COME ON Mr. PRESIDENT! Your friend Ahmad has been on the Federal radar since 2006. Could you not have gotten Brentnol Evans in New York to check this man out? Or better still, you coulda use one uh dem lap top we get free from China and Google de man.
It is all well and good to say that you do not condone wrongdoings, Mr. President. But de twenty-nine tons of cargo which the Post says was consigned to you at State House gat we head spinnin. De ting look baaaad, Sir! It mek yuh look like a vendor, Mr. President. Not dem small time pavement vendor who does sell shoe polish and safety pin and children vest pon de pavement Georgetown. We talkin bout a serious vendor hey, a vendor dat would put dem two bit pavement people to shame. But however yuh slice it, Mr. President, a vendor is a vendor, sir! Yes Mr. President, de ting look really baaaad. Suh please try get Dr. Luncheon to issue a denial bout de roof tiles and de kitchen sinks and leh we move on. And yuh could put Prem Misir pon NCN TV to do a viewpoint on de matter.

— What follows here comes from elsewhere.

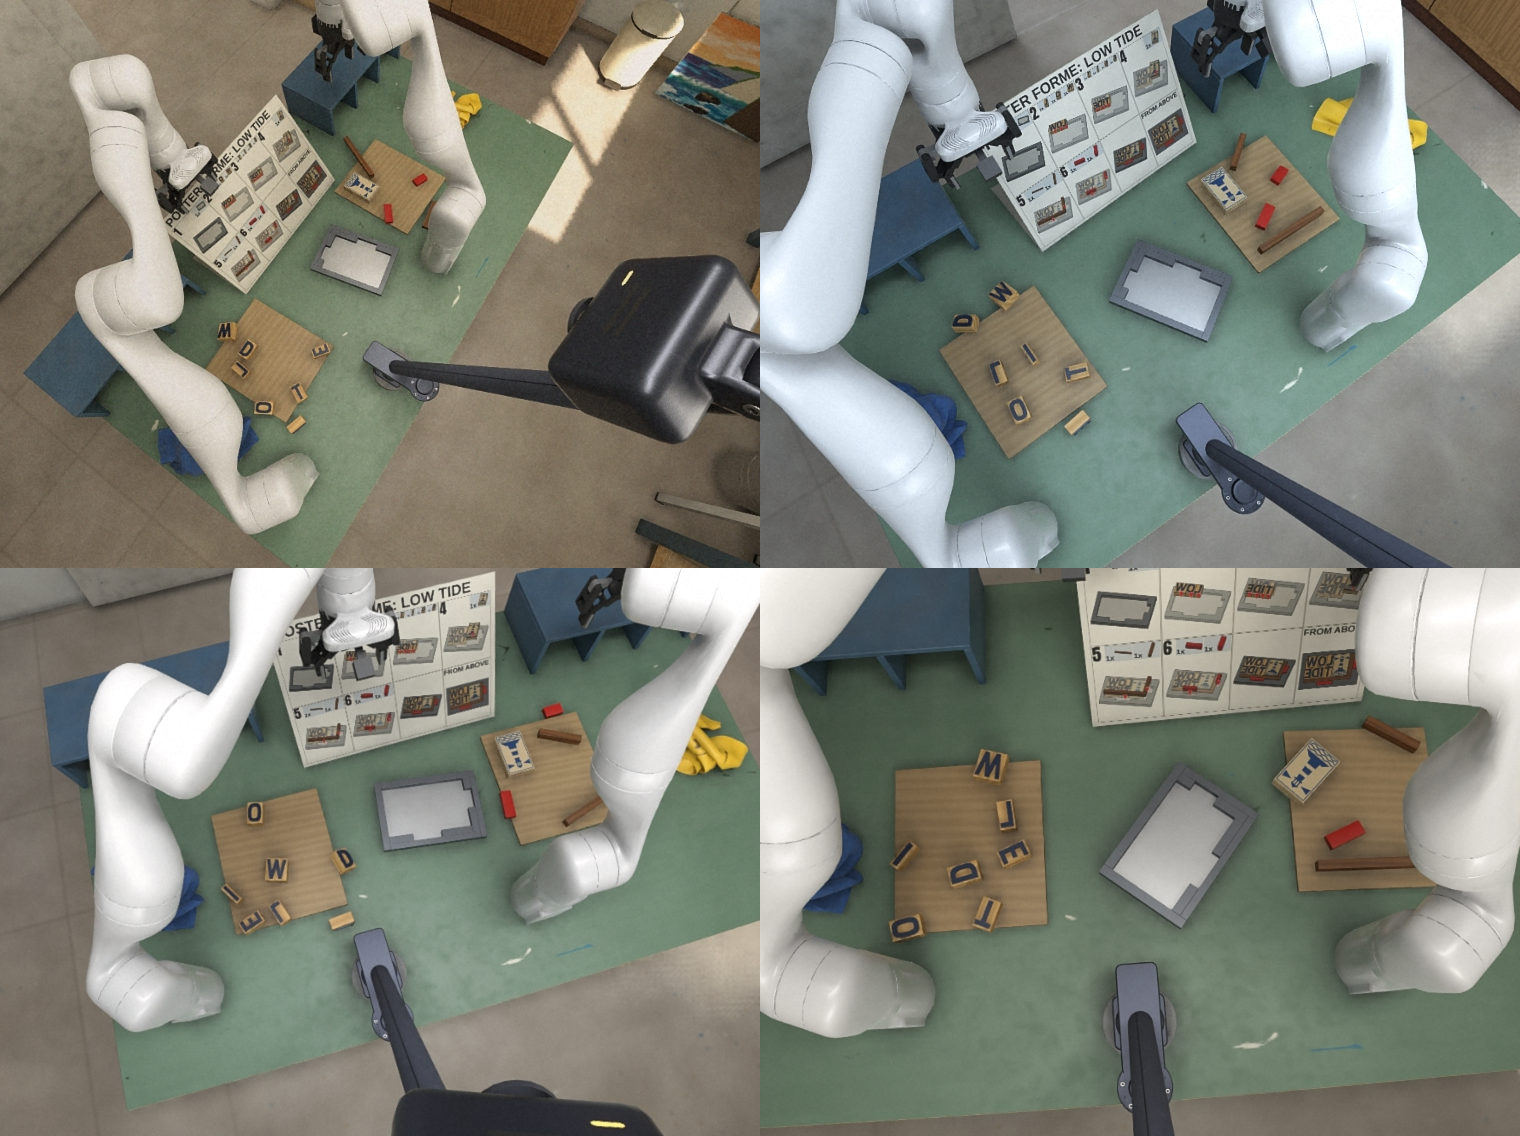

Puttin all dat aside Mr. President, you have to admit dat yuh pick de wrong man to be friends with. Dese days, Mr. Jagdeo, yuh don’t know who is who. Tek Guyana, fuh example. We gat big respectable people who involve in all kind uh racket, Yuh got to have yuh head on, Mr. President. Yuh careless with pickin yuh friends. Bad company, Mr. Jagdeo. BAAAAD COMPANY, DE PARROT SAID!